Krueger, Neil A. ^[1]; Holsteen, Aaron L. ^[2]; Kang, Seung-Kyun ^[1]; Ocier, Christian R. ^[1]; Zhou, Weijun ^[3]; Mensing, Glennys ^[4]; Rogers, John A. ^[1]; Brongersma, Mark L. ^[2]; Braun, Paul V. ^[1]

Univ. of Illinois at Urbana-Champaign, IL (United States). Beckman Inst. for Advanced Science and Technology
Stanford Univ., CA (United States). Geballe Lab. for Advanced Materials
Dow Chemical Co., Freeport, TX (United States)

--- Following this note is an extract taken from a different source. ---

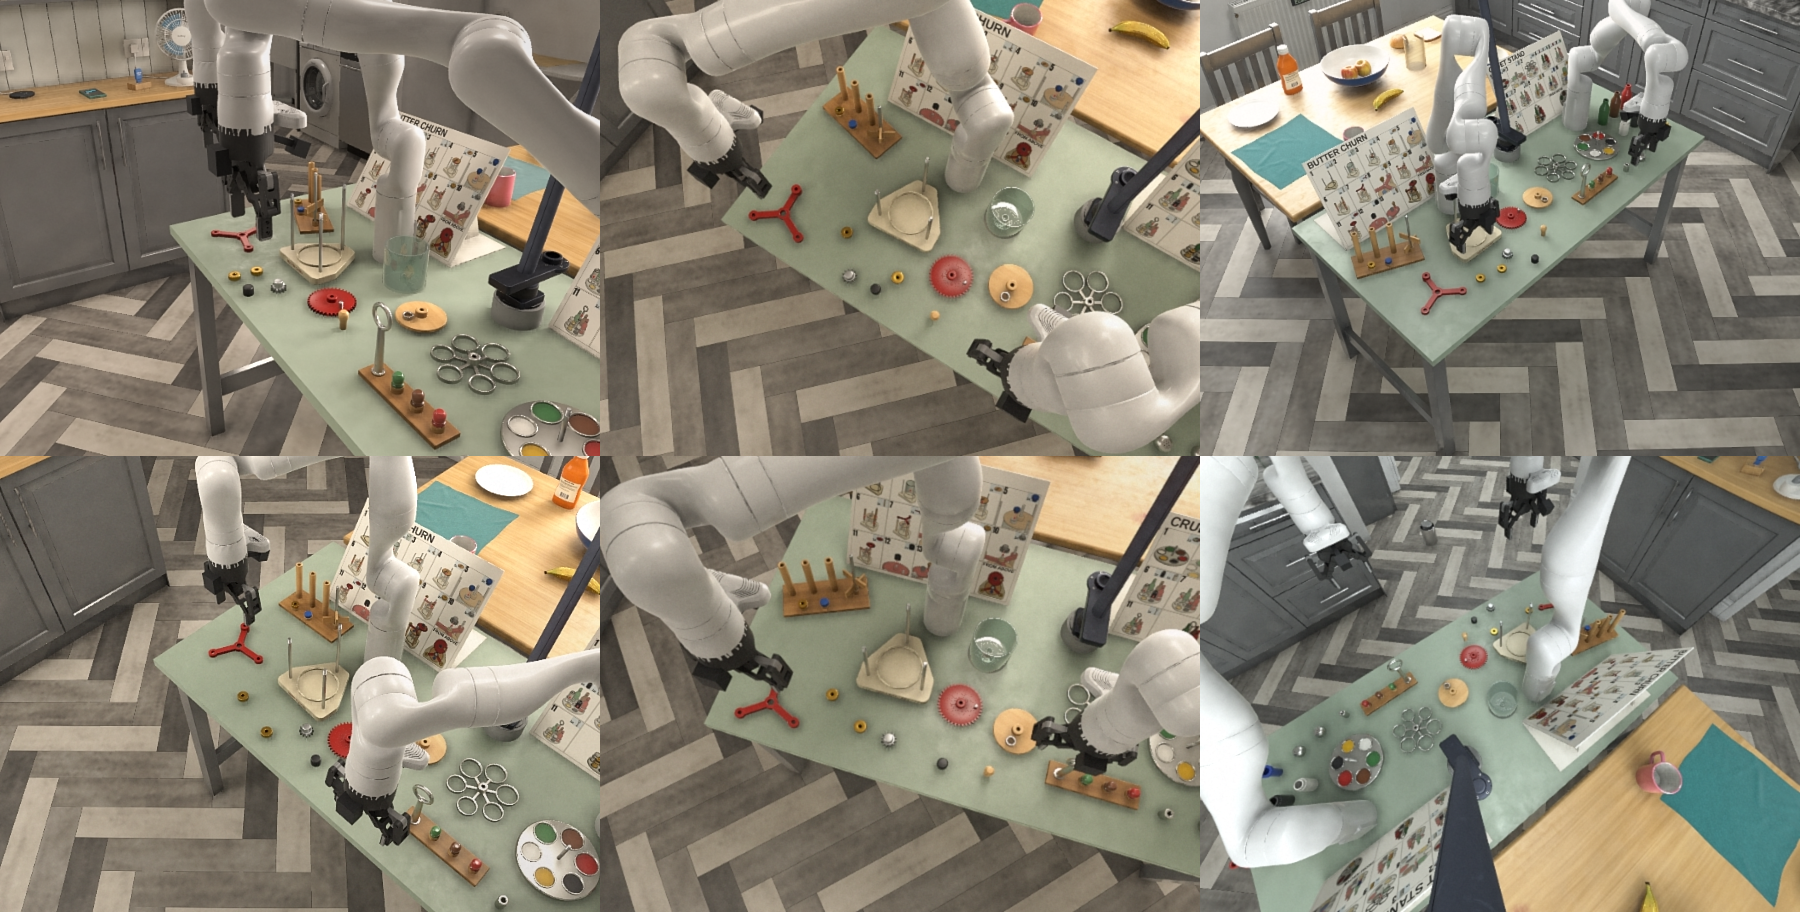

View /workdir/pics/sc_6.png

Department of Mechanical Science and Engineering, University of Illinois at Urbana−Champaign, Urbana, Illinois 61801, United States

We see the emergence and growth of transformation optics over the past decade has revitalized interest in how a gradient refractive index (GRIN) can be used to control light propagation. Two-dimensional demonstrations with lithographically defined silicon (Si) have displayed the power of GRIN optics and also represent a promising opportunity for integrating compact optical elements within Si photonic integrated circuits. Here, we demonstrate the fabrication of three-dimensional Si-based GRIN micro-optics through the shape-defined formation of porous Si (PSi). Conventional microfabrication creates Si square microcolumns (SMCs) that can be electrochemically etched into PSi elements with nanoscale porosity along the shape-defined etching pathway, which imparts the geometry with structural birefringence. Free-space characterization of the transmitted intensity distribution through a homogeneously etched PSi SMC exhibits polarization splitting behavior resembling that of dielectric metasurfaces that require considerably more laborious fabrication. Coupled birefringence/GRIN effects are studied by way of PSi SMCs etched with a linear (increasing from edge to center) GRIN profile. The transmitted intensity distribution shows polarization-selective focusing behavior with one polarization focused to a diffraction-limited spot and the orthogonal polarization focused into two laterally displaced foci. Optical thickness-based analysis readily predicts the experimentally observed phenomena, which strongly match finite-element electromagnetic simulations.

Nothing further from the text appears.